We were like two teenage kids trying to make it. Two people who loved each other so very much, had passion for one another and who had chosen to wait to be intimate. We were on our way to becoming an “US” and had something that is difficult to find these days, a true heart to heart connection. All this man wanted to do was take my stress away and all I wanted to do is love him in return. 
As fate would have it, and as my Christian mentor told me “wait”. Wait to move in, wait to accept the ring. I know we should have no regrets and I know that we make every decision for a reason however this was one decision that one year later has me in a much worse predicament.
Instead of placing my faith in God that he would provide me with all of my needs, I moved in with the man only to have things crumble just two months later. Everything was set in fast forward ironically just how this lovely man thought it should be. It brought everything to an end before it had a chance to fully blossom or even begin. 
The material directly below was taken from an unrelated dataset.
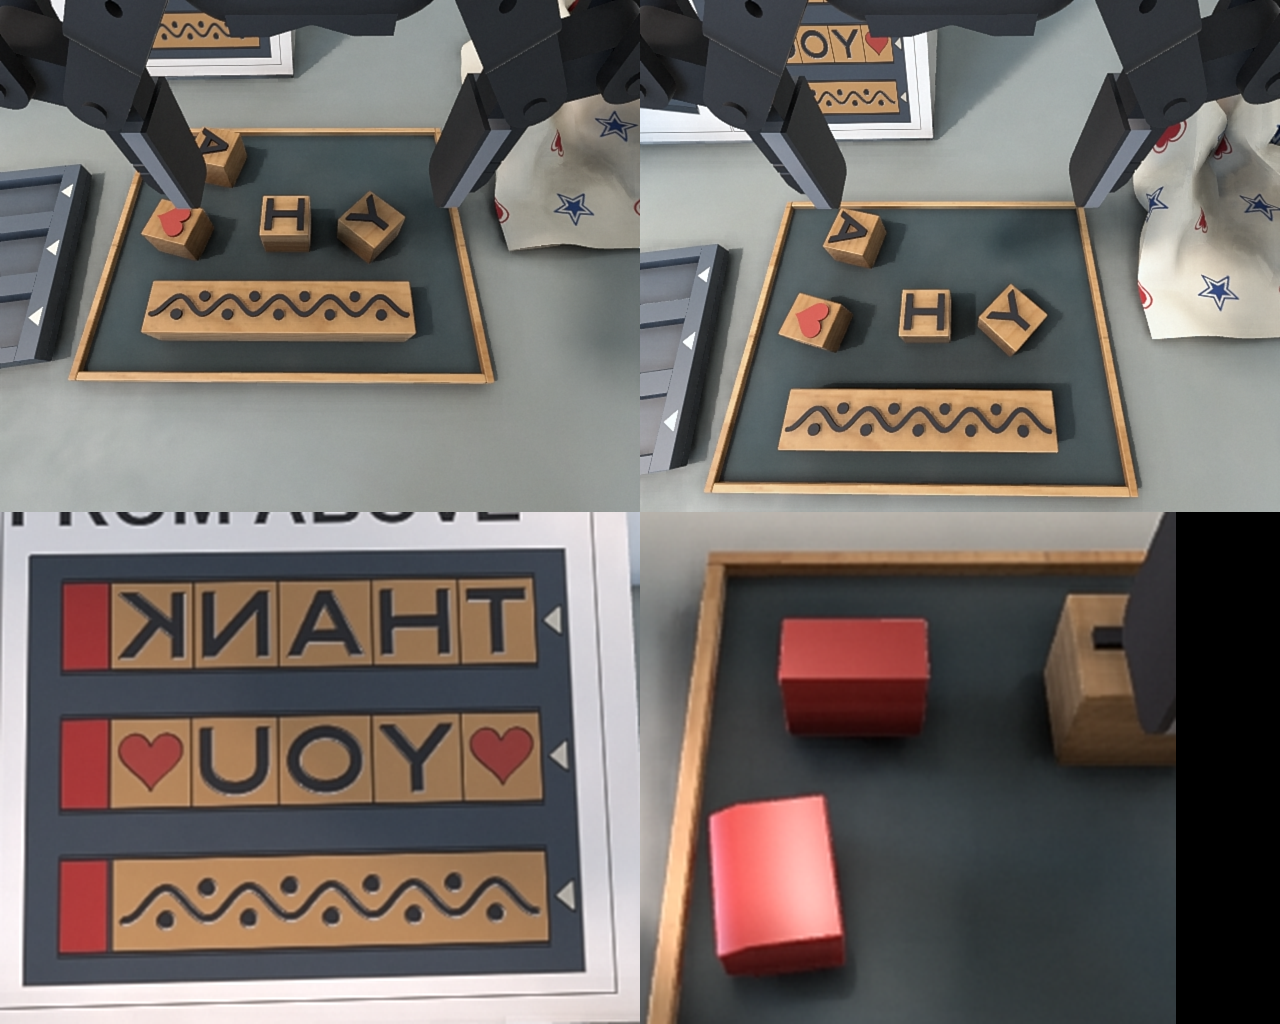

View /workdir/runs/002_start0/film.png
So here I am with no money in my savings one year later due to paying a $4000 per month rent that has just jumped up to 4600 per month and building my business on my own. I am in a much worse position financially and truth be told I am more worried, more scared and more sleepless than ever. This time however I’m putting my faith in someone or something much bigger than myself. I’m not handing things off to a man to “fix” I’m not even fixing them myself. I’m handing them over to my one and only father above, my provider and the one entity that will husband me until my Earth husband comes along.
Namaste

His divine light will guide me always

I believe we create our own reality. Over the next few days I’m faced with one of the biggest decisions of my life! It will be shaping my future, growth and birthing a new beginning to my life.
Prayers and soft whispers that I am led in the way that God wants me to go.
His divine light will guide me always.